Circle’s business model, once lauded as a pure-play on stablecoin adoption, was always a fragile architecture: a single issuer, a centralized reserve, dependency on Coinbase for distribution, and an asset base (U.S. Treasuries, commercial paper) that thrived only in high-rate environments. In a low-rate world, USDC’s allure evaporates. But in a high-rate world — where Fed policy created a $4B+ annual reserve income stream for Circle — it became a cash-printing machine with no obligation to share rewards. Open USD doesn’t compete with Circle on technology. It competes on fairness. And fairness, in decentralized finance, is a lethal weapon.

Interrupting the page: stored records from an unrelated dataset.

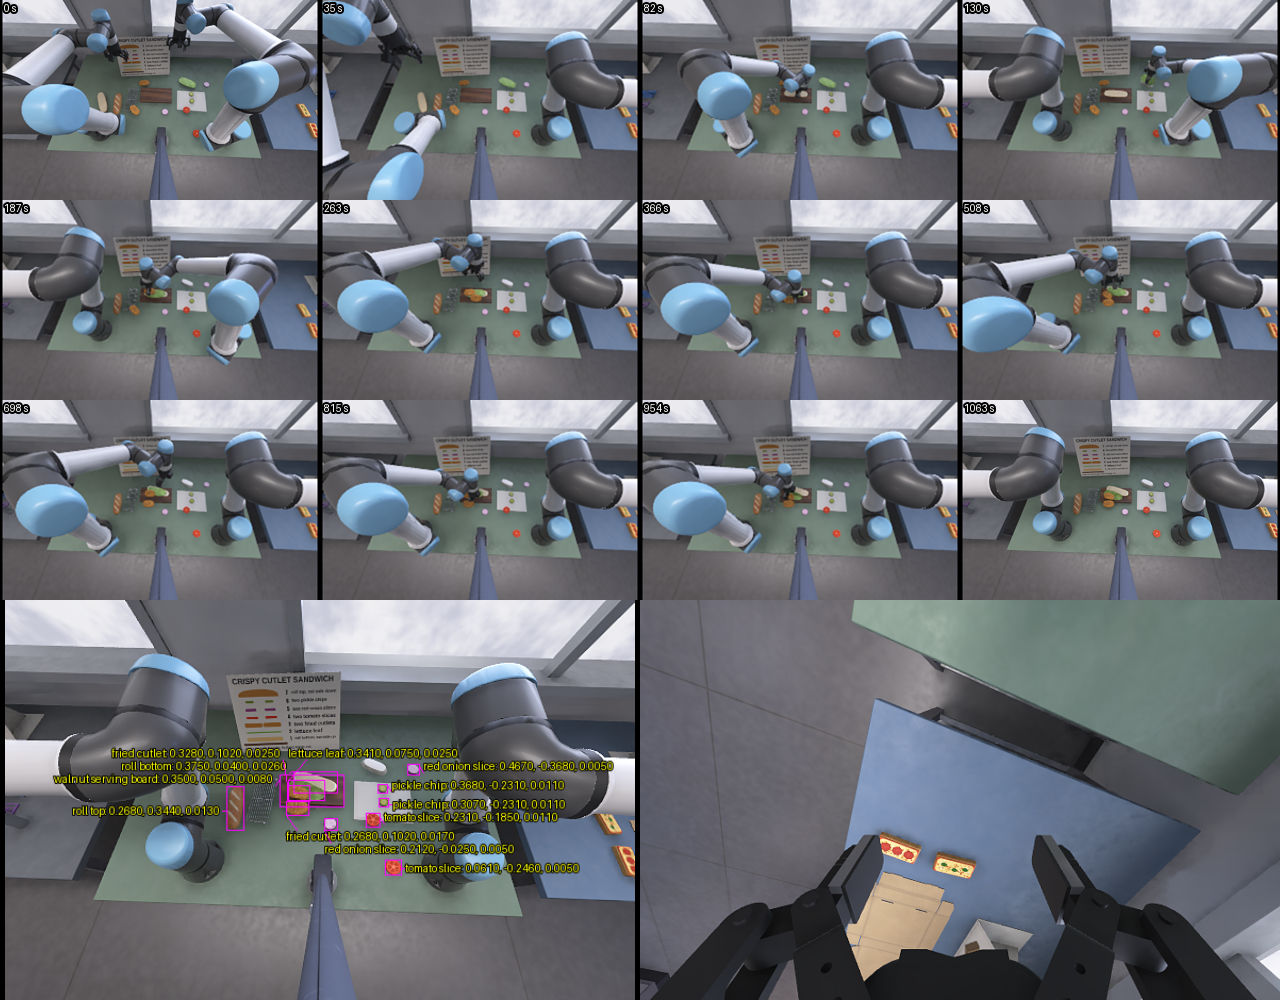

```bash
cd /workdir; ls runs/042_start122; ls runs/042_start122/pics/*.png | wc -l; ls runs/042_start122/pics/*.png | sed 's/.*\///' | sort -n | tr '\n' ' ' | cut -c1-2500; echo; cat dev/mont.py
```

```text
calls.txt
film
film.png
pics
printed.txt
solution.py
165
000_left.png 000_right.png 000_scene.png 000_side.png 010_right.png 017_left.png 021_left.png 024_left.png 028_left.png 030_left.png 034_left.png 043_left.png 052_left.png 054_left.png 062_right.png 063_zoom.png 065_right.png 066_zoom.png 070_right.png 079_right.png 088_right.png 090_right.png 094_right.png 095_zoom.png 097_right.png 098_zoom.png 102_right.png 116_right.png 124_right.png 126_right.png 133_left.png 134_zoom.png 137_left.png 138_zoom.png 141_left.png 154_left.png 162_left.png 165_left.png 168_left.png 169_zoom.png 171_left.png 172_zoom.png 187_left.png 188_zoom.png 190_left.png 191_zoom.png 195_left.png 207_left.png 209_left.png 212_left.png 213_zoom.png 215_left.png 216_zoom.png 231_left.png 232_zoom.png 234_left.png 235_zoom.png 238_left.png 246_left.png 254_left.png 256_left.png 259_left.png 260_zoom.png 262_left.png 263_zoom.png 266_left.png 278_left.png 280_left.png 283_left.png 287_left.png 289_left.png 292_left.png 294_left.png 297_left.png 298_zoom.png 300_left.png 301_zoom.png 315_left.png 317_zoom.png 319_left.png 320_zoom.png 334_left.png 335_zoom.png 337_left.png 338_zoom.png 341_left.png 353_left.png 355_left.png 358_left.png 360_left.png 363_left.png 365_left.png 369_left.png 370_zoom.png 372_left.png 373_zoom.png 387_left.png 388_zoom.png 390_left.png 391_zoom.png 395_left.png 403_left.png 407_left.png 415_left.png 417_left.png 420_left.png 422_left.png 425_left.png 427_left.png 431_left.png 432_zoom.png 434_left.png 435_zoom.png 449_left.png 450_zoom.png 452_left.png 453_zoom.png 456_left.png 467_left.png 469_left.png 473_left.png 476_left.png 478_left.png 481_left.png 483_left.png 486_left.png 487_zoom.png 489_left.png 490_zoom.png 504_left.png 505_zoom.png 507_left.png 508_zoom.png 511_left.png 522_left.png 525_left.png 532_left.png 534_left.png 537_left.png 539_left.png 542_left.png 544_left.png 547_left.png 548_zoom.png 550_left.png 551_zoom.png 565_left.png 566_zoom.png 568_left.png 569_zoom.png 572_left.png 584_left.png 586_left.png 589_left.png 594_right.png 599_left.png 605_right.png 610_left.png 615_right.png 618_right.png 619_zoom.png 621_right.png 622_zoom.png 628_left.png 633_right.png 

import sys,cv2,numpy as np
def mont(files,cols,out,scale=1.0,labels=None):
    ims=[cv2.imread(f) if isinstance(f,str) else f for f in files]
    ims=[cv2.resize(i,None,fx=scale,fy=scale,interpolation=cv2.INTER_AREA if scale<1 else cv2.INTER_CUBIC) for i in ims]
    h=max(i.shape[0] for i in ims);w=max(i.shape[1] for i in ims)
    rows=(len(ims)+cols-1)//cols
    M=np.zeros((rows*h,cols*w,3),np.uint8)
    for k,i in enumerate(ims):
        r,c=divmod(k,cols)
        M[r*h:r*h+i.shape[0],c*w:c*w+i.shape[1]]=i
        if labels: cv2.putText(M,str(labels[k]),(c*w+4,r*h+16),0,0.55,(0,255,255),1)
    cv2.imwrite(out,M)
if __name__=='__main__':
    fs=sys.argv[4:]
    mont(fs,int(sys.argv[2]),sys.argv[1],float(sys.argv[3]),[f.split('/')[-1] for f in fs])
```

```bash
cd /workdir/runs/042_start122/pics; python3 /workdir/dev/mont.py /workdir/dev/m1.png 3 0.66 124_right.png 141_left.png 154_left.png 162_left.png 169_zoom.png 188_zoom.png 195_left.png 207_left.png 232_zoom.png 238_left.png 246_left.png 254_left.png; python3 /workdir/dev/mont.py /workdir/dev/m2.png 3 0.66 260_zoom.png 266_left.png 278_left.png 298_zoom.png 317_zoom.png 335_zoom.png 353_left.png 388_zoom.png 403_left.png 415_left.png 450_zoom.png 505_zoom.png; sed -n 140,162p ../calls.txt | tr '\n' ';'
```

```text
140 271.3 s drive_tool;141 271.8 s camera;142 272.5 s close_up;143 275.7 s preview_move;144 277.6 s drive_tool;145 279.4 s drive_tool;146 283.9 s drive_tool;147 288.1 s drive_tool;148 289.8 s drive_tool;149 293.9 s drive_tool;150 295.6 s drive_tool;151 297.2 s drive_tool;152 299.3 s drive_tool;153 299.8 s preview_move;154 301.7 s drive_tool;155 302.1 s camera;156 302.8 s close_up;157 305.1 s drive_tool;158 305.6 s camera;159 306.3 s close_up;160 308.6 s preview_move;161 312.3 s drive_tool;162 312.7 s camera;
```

This isn’t Libra 2.0 — it’s what Libra should have been. Facebook’s failure wasn’t technical or financial. It was moral. The spectacle of a social media titan “revolutionizing finance” while hoarding the value of money itself triggered regulatory horror. Today, the same players operate without the flag. No grand narrative. No “global currency” rhetoric. Just “operational efficiency, compliant, feeless, multi-chain settlement.” They’ve learned: power isn’t in announcing change — it’s in quietly owning the plumbing. Open USD is a pipeline, not a proclamation. And pipelines, once installed, don’t need permission to flow.

The most dangerous part? Circle isn’t the issuer they fear. It’s the institution they despise. Mastercard already settles millions in USDC. Stripe rebates crypto payments to merchants in USDC. Coinbase built the largest on-ramp. Open USD doesn’t need to replace USDC — it just needs to outcompete it on the margins. If Stripe adopts Open USD for its 10M+ merchants, and BlackRock uses it for institutional repo, and Ripple brings in the cross-border liquidity, Circle will lose its highest-margin flows — the enterprise and B2B burners that generate durable, predictable yield. USDC won’t disappear. But its premium will.

The market has correctly revalued Circle. From “defi cash cow” to “one issuer among many.” The era of the detached monopoly stablecoin issuer is over. The future belongs to the on-ramps: the wallets, the gateways, the vertical networks that control user access. Coinbase wins if Open USD runs on its exchange. Stripe wins if merchants adopt it. BlackRock wins if it becomes the preferred institutional collateral. Circle? It becomes a legacy asset — quietly maintained, but no longer the crown jewel.

This is why Open USD poses an existential threat: not in scale yet, but in economics. If you can mint and redeem stablecoins for free, and your profit-sharing model aligns issuers with users, distribution is no longer rent-seeking — it’s community-owned. This is crypto thinking infiltrating the old guard. And it’s working.

Risks? Plenty. Regulatory fragmentation across chains. Redemption pressure if one player defaults. Alliance infighting over AML controls and reserve custody. But these are execution problems — not structural ones. The genie is out of the bottle. The dollar is finally becoming internet-native. And the profits from that transition will no longer be hoarded by a single company with a strong PR team.

For investors: Avoid betting on Circle as a growth stock. It’s now a yield stock with fading leverage. Instead, back the rails: Coinbase (distribution), Stripe (merchant acquisition), and infrastructure stacks like Polygon or Arbitrum that can handle Open USD’s throughput. Also watch identity and compliance layers — interoperable KYC/AML among consortium members will be the real moat. The stablecoin race has moved from issuance to integration.

Circle didn’t lose because it was weak. It lost because its model was outdated. The future belongs to networks that share value — not extract it. Open USD isn’t just a coin. It’s a declaration of economic war on centralization disguised as decentralization. And this time, the coalition has learned. They’re not coming for your money. They’re coming for your rent.